Andrew Wakefield, the doctor who triggered the MMR vaccine scare, has been struck off the medical register.
After nearly three years of formal investigation by the General Medical Council (GMC), Dr Wakefield has been found guilty of serious professional misconduct over “unethical” research that sparked unfounded fears that the vaccine was linked to bowel disease and autism.
Parents were advised yesterday that it was “never too late” to give their children the triple vaccine to protect against measles, mumps and rubella, as the case drew to a close.
The decision marks the culmination of the longest medical misconduct hearing in the GMC’s 150-year history, which has been going on since July 2007.
A fitness to practise panel has already found Dr Wakefield and two other doctors guilty of a series of charges over the way they conducted research on 12 children, published in The Lancet medical journal in 1998.
Announcing the final verdicts, Surendra Kumar, chair of the GMC’s fitness to practise panel, said that Dr Wakefield had been “irresponsible”, “misleading” and “dishonest”, in the way in which he carried out and presented the study, which involved carrying out unnecessary and invasive tests on children without official permission.
“The panel is profoundly concerned that Dr Wakefield repeatedly breached fundamental principles of reseach medicine,” Dr Kumar told the hearing in central London. “It concluded that his actions in this area alone were sufficient to amount to serious professional misconduct.”
Dr Wakefield, 53, also “showed a callous disregard” for the suffering of children by taking blood samples from them at his son’s birthday party, and failed to declare a conflict of interest — that he had received £50,000 to carry out research on behalf of parents who suspected that MMR could lead to autism.
Dr Wakefield’s former colleague, John Walker-Smith, 73, was also found guilty of serious professional misconduct and struck off the medical register for his role in carrying out procedures on the children.
Another doctor, Simon Murch, was not found not guilty, despite having previously been found to not have ethical approvals for the study.
The panel said that the decision to strike off Dr Wakefield was the “only sanction that is appropriate to protect patients and is in the wider public interest, including the maintanence of public trust and confidence in the [medical] profession.”
The doctors, formerly employed at the Royal Free Hospital in Hampstead, North London, sparked the biggest health scare in a generation when they published claims linking the vaccine, recommended to all infants at 13 months, to a new type of bowel disease, and also linked it to the development of autism.
The fallout from the study — including Prime Minister Tony Blair’s refusal to say whether his infant son had been vaccinated — caused hundreds of thousands of parents to boycott the jab. Immunisation rates fell, leading to a resurgence of potentially deadly measles cases in recent years.
The Lancet, which had withdrawn contested parts of the paper in 2004, subsequently retracted the article in full.
The GMC looked only at how the doctors’ acted during the research, not whether the findings were right or wrong — although they have been roundly rejected by medical experts and multiple large-scale studies.
Dr Kumar, who led a panel of three doctors and two lay members which sat and deliberated on the case for a total of 217 days, said that Dr Wakefield showed a continued lack of insight as to his misconduct.
Dr Wakefield, who moved to America in 2001, did not attend today’s hearing. He has previously said that the GMC’s case against him is “unjust and unfounded”.

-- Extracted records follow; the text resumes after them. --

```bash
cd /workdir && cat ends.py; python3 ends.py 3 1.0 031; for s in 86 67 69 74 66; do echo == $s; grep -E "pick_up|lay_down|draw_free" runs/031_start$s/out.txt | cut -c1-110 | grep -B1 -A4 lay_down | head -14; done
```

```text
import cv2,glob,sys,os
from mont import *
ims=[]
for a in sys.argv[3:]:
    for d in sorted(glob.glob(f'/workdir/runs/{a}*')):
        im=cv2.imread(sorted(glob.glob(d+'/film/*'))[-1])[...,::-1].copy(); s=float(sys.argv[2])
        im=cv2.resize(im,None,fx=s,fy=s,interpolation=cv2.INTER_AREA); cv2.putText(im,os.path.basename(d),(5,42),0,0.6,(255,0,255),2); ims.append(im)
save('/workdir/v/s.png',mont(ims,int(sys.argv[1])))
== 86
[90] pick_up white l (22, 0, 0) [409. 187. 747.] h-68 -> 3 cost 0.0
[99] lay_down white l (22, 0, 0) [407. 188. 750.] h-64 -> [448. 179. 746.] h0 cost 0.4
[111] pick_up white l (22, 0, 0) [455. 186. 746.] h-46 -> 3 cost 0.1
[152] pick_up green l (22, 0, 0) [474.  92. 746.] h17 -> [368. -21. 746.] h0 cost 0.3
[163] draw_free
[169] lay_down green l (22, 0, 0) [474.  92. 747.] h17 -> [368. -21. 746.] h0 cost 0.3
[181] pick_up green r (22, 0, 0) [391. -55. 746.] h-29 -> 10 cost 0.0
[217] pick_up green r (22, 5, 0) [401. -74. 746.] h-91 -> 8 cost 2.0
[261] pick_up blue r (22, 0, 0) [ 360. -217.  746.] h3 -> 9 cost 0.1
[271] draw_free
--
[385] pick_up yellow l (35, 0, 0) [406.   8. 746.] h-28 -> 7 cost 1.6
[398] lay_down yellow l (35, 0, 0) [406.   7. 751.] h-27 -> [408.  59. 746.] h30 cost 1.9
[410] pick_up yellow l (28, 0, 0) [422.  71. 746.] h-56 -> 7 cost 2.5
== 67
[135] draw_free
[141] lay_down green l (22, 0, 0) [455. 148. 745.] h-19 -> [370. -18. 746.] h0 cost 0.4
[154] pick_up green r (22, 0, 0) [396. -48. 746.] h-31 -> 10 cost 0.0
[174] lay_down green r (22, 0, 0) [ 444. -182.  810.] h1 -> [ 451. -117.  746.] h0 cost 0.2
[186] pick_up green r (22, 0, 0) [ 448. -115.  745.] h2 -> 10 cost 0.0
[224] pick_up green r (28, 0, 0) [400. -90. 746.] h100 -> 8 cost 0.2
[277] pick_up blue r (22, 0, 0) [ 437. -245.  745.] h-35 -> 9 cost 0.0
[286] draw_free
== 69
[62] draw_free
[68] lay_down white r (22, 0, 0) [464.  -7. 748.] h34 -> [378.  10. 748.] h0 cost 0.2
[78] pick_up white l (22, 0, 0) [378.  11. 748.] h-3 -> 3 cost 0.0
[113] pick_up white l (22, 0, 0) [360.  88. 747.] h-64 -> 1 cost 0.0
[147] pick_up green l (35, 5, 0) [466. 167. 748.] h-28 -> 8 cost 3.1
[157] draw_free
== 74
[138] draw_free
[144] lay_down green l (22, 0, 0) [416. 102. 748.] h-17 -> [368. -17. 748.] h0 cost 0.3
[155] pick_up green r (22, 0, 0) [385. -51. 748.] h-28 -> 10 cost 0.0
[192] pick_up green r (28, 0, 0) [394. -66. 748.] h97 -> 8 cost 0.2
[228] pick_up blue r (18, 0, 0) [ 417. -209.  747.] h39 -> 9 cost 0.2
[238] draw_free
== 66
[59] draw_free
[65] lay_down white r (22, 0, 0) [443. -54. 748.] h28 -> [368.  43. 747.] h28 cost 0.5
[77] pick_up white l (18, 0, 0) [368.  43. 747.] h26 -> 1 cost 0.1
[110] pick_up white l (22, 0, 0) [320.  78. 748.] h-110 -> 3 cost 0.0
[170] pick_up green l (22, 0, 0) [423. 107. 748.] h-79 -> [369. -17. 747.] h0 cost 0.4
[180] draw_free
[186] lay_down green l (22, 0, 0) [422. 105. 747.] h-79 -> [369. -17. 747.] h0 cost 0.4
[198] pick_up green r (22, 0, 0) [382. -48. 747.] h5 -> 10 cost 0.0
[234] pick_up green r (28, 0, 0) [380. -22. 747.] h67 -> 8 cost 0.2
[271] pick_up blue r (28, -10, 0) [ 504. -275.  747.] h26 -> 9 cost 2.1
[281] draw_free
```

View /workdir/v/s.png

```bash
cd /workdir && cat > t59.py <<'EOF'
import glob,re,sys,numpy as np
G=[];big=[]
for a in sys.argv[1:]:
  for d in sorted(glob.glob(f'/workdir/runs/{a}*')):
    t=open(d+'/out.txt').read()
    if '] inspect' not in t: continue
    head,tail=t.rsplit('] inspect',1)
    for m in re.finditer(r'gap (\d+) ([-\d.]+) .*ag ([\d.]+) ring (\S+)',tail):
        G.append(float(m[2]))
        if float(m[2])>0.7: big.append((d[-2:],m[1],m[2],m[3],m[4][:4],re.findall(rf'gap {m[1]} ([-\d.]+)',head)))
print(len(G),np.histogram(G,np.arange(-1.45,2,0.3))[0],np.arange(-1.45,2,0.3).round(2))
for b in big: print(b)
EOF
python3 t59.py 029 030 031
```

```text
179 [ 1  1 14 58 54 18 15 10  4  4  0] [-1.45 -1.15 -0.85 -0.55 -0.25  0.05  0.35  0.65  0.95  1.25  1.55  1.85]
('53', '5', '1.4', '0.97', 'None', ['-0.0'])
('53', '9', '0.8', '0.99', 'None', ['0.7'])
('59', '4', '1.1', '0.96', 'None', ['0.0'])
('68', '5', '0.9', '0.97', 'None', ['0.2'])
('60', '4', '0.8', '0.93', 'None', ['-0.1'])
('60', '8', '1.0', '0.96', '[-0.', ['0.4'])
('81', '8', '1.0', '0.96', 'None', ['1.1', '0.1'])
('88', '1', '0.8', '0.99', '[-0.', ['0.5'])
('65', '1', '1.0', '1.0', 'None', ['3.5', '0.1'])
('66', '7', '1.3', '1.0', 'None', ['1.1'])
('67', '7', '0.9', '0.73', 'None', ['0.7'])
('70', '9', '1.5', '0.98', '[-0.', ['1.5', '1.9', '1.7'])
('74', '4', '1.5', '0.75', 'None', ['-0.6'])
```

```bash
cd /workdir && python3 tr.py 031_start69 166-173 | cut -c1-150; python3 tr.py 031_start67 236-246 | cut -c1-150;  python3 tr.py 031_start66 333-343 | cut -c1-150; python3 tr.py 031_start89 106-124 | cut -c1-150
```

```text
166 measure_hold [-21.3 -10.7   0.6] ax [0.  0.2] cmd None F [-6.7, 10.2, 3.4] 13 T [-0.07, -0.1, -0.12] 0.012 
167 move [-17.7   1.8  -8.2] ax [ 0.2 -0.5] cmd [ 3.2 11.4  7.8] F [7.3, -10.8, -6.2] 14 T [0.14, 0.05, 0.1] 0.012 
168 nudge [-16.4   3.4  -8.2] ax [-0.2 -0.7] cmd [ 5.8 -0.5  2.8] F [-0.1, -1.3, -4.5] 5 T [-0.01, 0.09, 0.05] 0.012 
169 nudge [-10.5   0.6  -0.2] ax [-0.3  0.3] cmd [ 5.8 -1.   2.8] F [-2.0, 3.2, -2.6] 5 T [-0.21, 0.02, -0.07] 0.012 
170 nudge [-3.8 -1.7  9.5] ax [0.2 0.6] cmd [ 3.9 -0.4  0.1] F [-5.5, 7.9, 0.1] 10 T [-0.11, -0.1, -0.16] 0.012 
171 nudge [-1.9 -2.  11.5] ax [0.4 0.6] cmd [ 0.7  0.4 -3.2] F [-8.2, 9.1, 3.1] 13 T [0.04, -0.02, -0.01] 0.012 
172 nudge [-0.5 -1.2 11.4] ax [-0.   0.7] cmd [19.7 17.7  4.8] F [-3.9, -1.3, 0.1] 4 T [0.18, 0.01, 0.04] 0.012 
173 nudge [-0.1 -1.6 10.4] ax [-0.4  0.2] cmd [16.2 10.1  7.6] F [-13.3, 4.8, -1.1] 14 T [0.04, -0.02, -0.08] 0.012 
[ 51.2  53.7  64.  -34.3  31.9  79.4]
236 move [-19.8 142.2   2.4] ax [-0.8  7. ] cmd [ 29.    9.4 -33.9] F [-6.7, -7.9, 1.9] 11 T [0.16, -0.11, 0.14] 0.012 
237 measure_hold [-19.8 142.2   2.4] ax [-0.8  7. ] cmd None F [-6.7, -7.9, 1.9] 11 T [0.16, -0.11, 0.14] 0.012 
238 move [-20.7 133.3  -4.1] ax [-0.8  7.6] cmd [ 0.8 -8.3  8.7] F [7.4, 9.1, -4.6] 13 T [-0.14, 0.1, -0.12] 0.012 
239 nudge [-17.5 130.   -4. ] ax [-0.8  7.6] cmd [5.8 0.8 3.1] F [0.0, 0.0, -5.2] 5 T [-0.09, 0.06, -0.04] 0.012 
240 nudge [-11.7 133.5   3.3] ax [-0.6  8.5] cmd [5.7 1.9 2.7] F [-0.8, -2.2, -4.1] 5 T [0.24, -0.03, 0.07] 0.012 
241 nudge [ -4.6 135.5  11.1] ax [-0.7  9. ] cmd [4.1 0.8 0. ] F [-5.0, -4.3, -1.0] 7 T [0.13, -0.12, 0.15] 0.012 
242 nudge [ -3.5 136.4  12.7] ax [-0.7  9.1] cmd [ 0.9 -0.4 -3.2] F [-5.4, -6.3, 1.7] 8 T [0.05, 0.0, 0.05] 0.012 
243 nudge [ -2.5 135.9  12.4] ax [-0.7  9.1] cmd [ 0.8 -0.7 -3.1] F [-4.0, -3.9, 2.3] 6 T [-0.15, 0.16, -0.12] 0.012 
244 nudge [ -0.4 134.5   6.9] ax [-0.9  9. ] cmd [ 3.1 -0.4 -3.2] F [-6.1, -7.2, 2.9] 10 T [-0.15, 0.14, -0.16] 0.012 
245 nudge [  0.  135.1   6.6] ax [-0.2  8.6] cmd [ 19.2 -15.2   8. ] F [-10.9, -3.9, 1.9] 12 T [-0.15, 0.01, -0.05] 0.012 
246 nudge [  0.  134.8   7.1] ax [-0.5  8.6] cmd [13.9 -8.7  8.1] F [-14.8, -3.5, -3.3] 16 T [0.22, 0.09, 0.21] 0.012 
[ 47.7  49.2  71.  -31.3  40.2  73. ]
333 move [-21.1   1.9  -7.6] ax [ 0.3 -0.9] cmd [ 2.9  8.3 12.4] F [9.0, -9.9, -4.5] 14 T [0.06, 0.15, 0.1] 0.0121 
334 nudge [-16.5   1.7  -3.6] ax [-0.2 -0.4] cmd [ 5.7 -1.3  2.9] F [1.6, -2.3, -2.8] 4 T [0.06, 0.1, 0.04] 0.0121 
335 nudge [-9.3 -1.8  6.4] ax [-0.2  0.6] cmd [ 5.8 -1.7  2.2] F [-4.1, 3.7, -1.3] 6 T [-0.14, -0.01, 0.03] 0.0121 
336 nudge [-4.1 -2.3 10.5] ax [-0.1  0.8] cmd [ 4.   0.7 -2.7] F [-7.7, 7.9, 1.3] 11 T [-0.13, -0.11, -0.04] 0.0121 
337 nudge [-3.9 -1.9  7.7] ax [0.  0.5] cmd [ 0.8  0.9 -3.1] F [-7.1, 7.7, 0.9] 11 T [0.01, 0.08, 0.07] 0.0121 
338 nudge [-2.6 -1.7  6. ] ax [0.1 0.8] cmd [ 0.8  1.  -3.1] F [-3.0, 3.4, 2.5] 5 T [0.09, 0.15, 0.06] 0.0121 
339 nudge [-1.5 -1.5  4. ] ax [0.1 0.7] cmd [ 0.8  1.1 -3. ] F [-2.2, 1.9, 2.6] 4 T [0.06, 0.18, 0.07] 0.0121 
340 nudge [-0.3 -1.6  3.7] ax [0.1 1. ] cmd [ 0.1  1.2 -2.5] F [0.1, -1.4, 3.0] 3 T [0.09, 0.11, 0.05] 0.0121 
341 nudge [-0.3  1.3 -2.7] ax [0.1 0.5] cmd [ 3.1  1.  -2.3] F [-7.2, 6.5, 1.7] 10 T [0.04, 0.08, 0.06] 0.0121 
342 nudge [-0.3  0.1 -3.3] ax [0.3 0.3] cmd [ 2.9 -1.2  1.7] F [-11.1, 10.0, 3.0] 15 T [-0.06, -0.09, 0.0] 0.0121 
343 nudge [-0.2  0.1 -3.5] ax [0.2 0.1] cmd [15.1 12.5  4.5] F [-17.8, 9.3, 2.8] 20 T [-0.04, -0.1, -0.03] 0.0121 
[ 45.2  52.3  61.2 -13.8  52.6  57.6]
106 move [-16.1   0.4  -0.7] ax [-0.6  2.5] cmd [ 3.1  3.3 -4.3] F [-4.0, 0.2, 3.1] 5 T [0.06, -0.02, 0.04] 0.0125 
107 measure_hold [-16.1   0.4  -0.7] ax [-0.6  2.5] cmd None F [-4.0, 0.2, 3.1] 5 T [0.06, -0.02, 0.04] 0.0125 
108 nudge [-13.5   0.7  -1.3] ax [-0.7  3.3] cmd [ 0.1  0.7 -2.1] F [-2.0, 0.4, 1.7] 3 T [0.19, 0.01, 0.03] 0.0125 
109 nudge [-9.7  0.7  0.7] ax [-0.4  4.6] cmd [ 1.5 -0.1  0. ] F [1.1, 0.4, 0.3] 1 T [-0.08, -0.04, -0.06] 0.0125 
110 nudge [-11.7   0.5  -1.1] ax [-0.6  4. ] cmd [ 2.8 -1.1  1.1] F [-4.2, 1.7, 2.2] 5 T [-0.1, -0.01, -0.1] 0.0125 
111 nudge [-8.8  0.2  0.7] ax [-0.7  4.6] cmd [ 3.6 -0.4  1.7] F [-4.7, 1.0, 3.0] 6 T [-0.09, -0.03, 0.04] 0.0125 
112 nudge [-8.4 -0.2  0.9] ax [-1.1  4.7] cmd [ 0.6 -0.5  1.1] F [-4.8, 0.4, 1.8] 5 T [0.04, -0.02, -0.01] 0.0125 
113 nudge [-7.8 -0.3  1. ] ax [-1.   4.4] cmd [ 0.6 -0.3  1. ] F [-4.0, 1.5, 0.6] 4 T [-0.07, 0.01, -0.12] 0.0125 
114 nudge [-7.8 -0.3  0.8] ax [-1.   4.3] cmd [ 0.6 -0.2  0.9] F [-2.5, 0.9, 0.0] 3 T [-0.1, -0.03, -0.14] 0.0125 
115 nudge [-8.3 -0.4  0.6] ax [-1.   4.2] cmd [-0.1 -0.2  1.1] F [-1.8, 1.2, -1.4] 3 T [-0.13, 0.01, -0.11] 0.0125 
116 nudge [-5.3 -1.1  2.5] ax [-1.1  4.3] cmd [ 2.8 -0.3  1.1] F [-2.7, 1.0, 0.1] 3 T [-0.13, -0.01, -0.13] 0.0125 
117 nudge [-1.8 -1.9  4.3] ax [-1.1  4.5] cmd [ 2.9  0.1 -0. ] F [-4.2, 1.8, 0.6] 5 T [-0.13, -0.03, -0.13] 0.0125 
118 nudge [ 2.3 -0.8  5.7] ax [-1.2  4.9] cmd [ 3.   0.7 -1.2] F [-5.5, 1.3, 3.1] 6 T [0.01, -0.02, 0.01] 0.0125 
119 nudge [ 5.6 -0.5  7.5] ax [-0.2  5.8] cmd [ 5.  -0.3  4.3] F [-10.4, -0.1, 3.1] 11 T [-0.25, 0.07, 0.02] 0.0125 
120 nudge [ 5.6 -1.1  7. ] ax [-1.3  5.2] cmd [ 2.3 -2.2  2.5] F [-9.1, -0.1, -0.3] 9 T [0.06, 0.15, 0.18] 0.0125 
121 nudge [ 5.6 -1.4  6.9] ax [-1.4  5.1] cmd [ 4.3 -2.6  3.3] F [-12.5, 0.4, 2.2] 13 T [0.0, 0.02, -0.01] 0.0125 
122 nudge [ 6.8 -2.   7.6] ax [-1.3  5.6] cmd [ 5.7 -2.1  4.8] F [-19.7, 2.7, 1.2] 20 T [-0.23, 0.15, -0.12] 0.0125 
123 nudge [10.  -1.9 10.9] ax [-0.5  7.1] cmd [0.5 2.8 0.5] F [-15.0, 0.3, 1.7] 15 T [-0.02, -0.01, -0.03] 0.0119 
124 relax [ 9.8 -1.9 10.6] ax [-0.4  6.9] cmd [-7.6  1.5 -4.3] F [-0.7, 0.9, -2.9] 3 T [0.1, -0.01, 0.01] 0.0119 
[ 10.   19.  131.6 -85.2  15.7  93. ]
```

He now has 28 days to appeal against the verdict at the High Court.
In a statement yesterday he said: “Efforts to discredit and silence me through the GMC process have provided a screen to shield the Government from exposure on the MMR vaccine scandal.”
But the Royal College of Paediatrics and Child Health said that the false suggestion of a link between autism and the MMR vaccine had done “untold damage to the UK vaccination programme”.
“We cannot stress too strongly that all children and young peopel should have the MMR vaccine. Overwhelming scientific evidence shows that it is safe,” it said.
A Department of Health spokesperson added: “The GMC has given its conclusions on Dr Wakefield’s fitness to practice. The safety of MMR has been endorsed through numerous studies in many countries. Thankfully, more parents are having their children vaccinated with MMR and they see it as being as safe as other childhood vaccines.”